Abstract

Objective: Independent of office blood pressure (BP) levels, home BP is associated with the occurrence of cardiovascular events. Abnormal diurnal variations in BP have been linked to cardiovascular disease (CVD). However, data on diurnal patterns of home BP, the morning and evening BP difference (MEdiff), are scarce. This study looked into the relationship between all MEdiff indices and cardiovascular outcomes. Design and method: The association was assessed using data from the International Database of Home Blood Pressure in Relation to Cardiovascular Outcome (IDHOCO), which comprised 6753 patients from five cohorts. We found 1254 patients who had taken home BP readings every morning and every evening for more than 14 days. The MEdiff over a 13-day period, omitting the first day, for each patient were used to calculate the average (MEdiff_sbp_avg), minimum (MEdiff sbp_min), and maximum (MEdiff_sbp_max) values. MEdiff is defined as morning (6AM-8AM) minus evening BP (8PM-10PM) measures. The prognostic values of these parameters were assessed using Cox proportional hazards models.
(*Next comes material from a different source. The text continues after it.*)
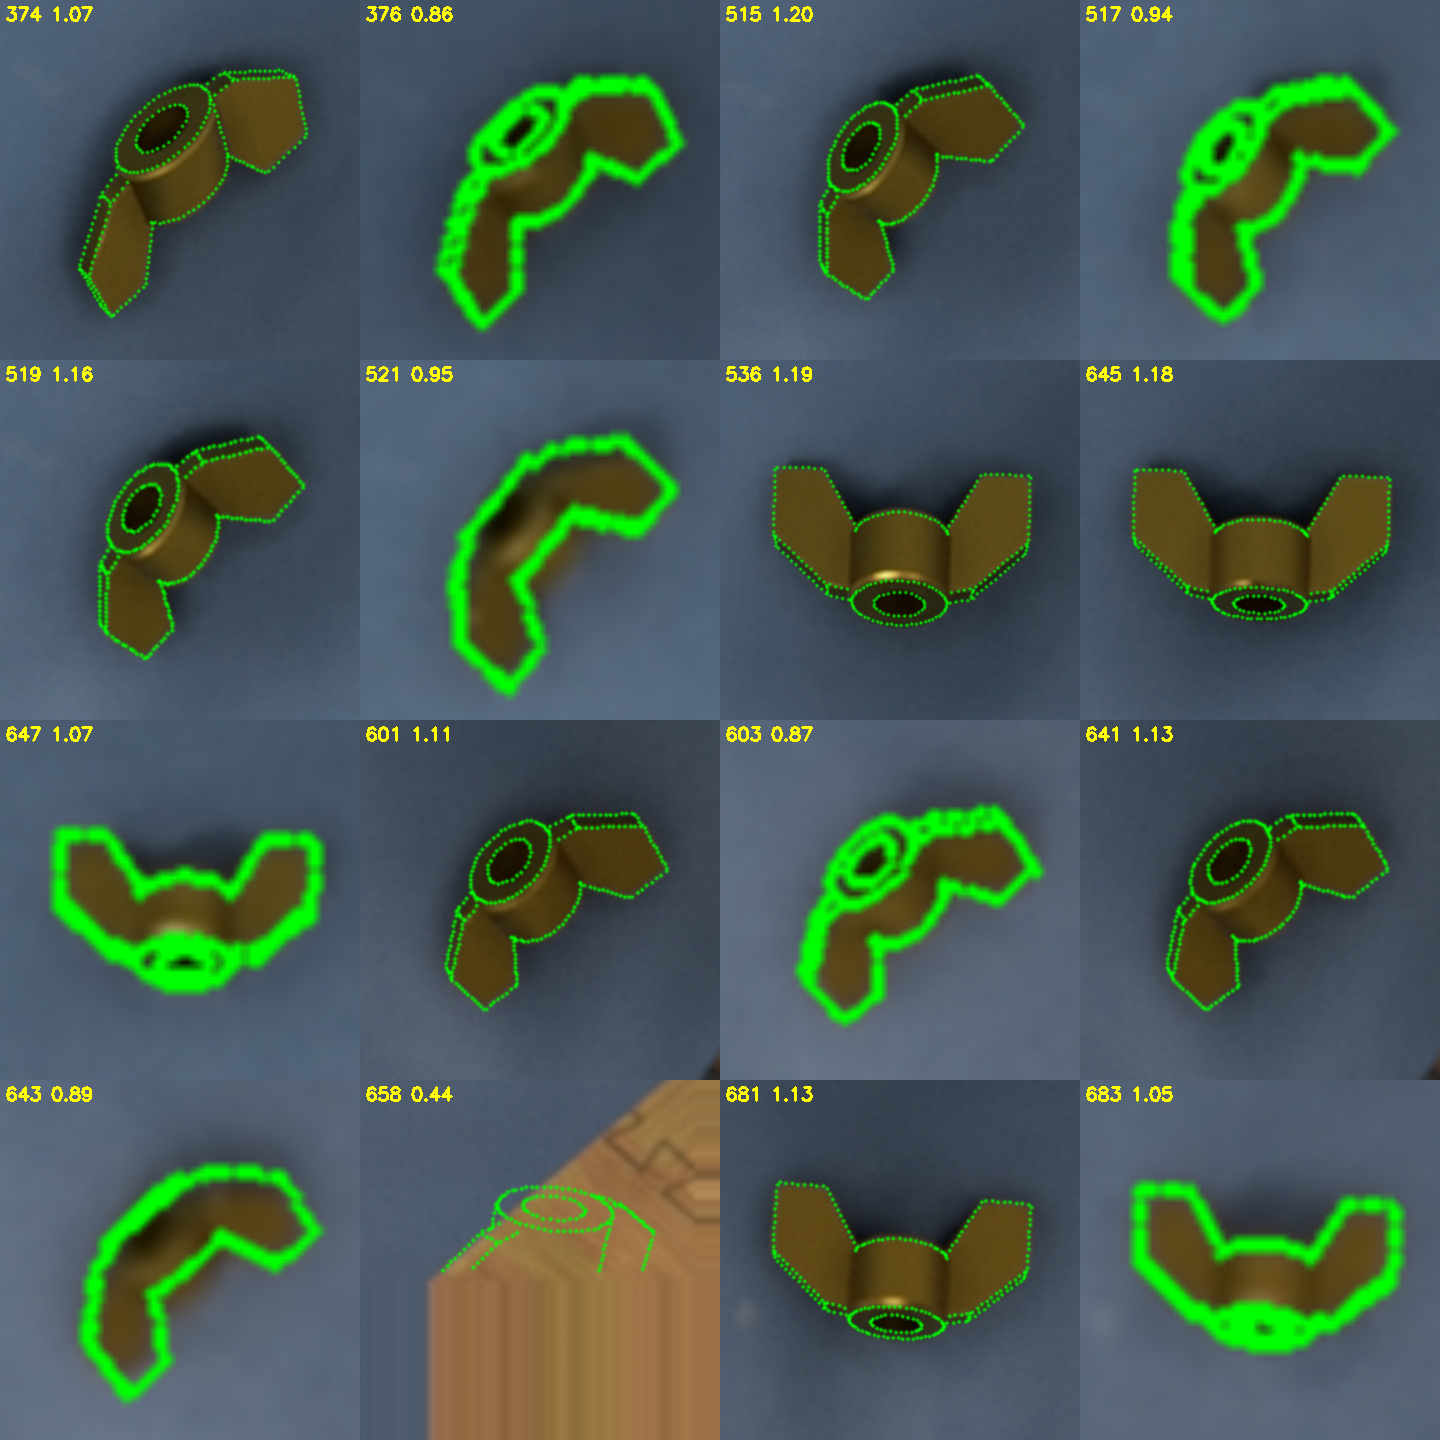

Factors adjusted in the base model included age, sex, body mass index, total cholesterol, high-density lipoprotein cholesterol, smoking status, prevalence of diabetes, history of cardiovascular disease, and antihypertensive drug treatment. Results: Only MEdiff_min_sbp strongly predicted CVD (183 events; mean follow-up time of 13.4 years), but MEdiff_avg_sbp (hazard ratio: 0.906, 95% CI: 0.087-1.018 per SD), MEdiff_max_sbp (0.949, 0.846-1.064 per SD) did not. Spline regression analysis with thresholds of -17 mmHg and -4 mmHg revealed a U-curve association between MEdiff_min_sbp and the risk of CVD outcomes. Three groups were identified by MEdiff_min_sbp: lower than -17 mmHg (Low, n = 574), between -17 and -4 mmHg (medium, n = 568) and higher than -4 mmHg (high, n = 112). Compared to the low group, the high group had a significantly higher risk of CVD (1.353, 1.052-1.739), in the models with adjustment for the mean of the morning and evening SBP values, and MEdiff_avg_sbp or various BP variability indices. Conclusions: MEdiff_min_sbp was strongly associated with an increased risk of cardiovascular outcomes, suggesting that it could be a useful BP index for describing abnormal BP diurnal variations for CVD risk prediction.